Bone Marrow Transplant Cures AIDS Patient: Report
A targeted bone marrow transplant normally used to treat leukemia appears to have cured an AIDS patient, according to German doctors.
Twenty months after receiving the transplant, tests on bone marrow, blood and other organ tissues indicate the 42-year-old patient no longer has HIV infection, the Associated Press reported. The patient had been infected with HIV for more than a decade.
For the transplant, doctors at Berlin's Charite Hospital selected a donor with a mutation called Delta 32, which prevents HIV from attaching itself to cells by blocking a receptor called CCR5. About one in 1,000 Europeans and Americans have inherited the mutation from both parents, the AP said.
There have been a few previous reports of the successful use of bone marrow transplants to eradicate HIV infection. But bone marrow transplants are too costly and dangerous to use as a first line treatment for HIV/AIDS, Dr. Anthony Fauci, director of the U.S. National Institute of Allergy and Infectious Diseases, told the AP.
However, this case could inspire efforts to pursue gene therapy as a way to block or suppress HIV, he said.
Air Pollution Bigger Killer Than Traffic Crashes in 2 Calif. Areas
Air pollution in Southern California and the San Joaquin Valley kills more people than motor vehicle crashes, according to California State University-Fullerton researchers who analyzed 2005-07 data to tally the costs of air pollution.
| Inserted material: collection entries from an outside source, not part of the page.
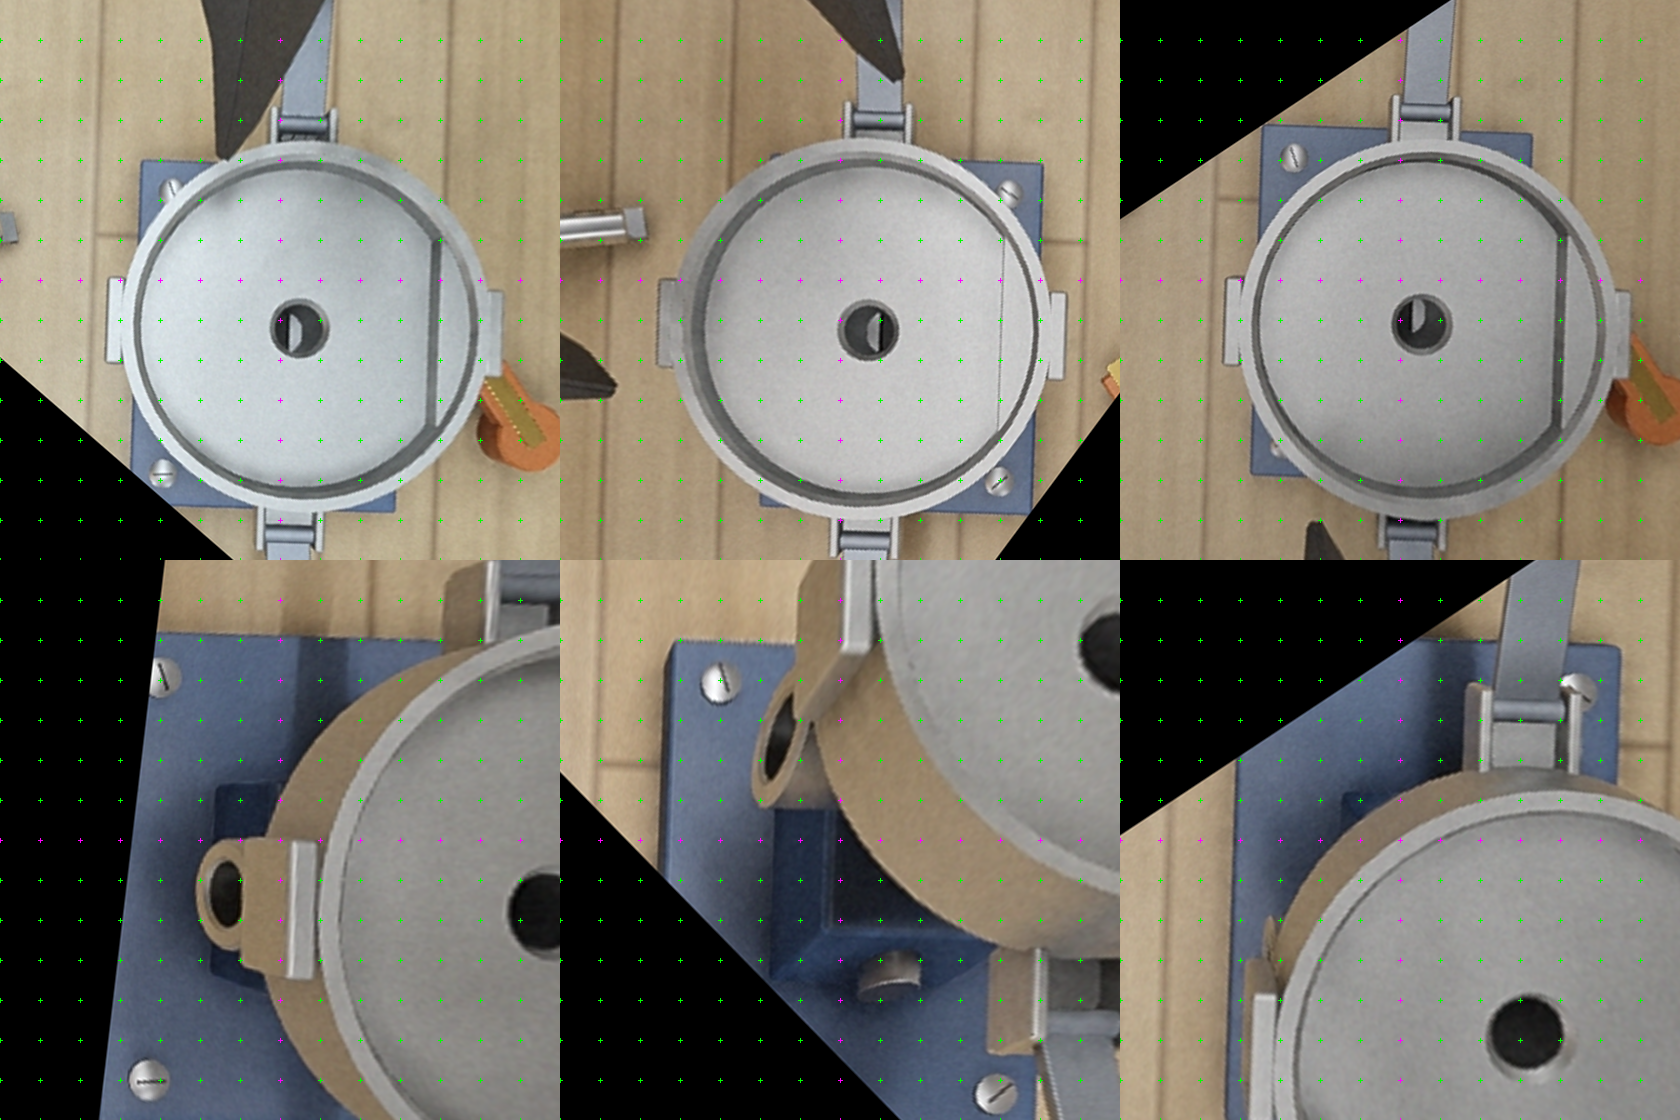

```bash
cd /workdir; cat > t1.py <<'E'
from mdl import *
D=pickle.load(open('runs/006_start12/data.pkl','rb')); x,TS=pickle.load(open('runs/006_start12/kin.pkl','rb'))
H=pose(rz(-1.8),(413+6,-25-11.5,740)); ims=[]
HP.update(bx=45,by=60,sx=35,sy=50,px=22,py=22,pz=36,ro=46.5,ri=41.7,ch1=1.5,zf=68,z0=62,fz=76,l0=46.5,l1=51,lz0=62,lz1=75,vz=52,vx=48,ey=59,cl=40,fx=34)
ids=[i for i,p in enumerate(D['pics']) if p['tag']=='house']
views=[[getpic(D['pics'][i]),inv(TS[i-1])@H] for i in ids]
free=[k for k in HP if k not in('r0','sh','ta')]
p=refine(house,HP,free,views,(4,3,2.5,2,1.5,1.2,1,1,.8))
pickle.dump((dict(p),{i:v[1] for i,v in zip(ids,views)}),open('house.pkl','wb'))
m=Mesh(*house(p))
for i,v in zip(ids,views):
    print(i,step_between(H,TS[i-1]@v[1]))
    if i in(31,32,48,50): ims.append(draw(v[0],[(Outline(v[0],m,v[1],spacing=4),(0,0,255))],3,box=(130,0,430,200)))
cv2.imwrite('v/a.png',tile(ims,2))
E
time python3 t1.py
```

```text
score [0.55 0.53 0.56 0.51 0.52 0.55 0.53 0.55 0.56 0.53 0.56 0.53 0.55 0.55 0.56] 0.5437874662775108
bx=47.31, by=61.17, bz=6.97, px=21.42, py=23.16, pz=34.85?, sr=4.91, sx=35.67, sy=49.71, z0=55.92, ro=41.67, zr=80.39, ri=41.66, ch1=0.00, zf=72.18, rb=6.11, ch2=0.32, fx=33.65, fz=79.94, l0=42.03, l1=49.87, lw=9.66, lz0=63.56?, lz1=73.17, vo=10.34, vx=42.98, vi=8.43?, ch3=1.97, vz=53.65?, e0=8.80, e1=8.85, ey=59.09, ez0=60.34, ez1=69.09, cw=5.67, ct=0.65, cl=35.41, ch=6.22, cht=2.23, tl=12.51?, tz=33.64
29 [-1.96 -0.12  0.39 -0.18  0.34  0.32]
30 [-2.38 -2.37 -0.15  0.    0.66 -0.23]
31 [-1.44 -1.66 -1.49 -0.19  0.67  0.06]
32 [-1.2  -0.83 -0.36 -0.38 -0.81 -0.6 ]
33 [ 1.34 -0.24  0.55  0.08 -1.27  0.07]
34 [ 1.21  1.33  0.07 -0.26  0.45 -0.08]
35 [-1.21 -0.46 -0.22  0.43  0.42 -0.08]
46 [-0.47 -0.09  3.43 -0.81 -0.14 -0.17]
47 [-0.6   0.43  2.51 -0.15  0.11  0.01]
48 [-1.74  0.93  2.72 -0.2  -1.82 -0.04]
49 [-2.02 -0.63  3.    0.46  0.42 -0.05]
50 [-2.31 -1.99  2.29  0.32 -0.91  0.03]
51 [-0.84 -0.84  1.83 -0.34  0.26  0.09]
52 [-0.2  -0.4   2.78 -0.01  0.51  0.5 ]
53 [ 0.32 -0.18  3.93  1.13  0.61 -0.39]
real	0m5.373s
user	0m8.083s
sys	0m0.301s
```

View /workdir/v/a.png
If the two regions, which have the worst air pollution levels in the United States, met federal air standards for ozone and fine particulate standards, it would result in savings of $28 billion a year in health care costs, missed school and work, and lost income from premature deaths, the Associated Press reported. That amounts to $1,600 per person a year in the San Joaquin Valley and $1,250 in the South Coast Air Basin.
In 2006, there were 2,521 vehicular deaths in the San Joaquin Valley and South Coast Air Basin, compared to 3,812 deaths attributed to respiratory illness caused by particulate pollution, the study authors said.
Previous research has suggested an association between particulate pollution and ozone and respiratory problems such as asthma and chronic bronchitis, as well as a link between particulate pollution and cardiovascular problems.
For economic and health benefits to occur, particulate pollution levels in the San Joaquin Valley and the South Coast Air Basin would have to decrease by 50 percent, the Cal State Fullerton researchers said.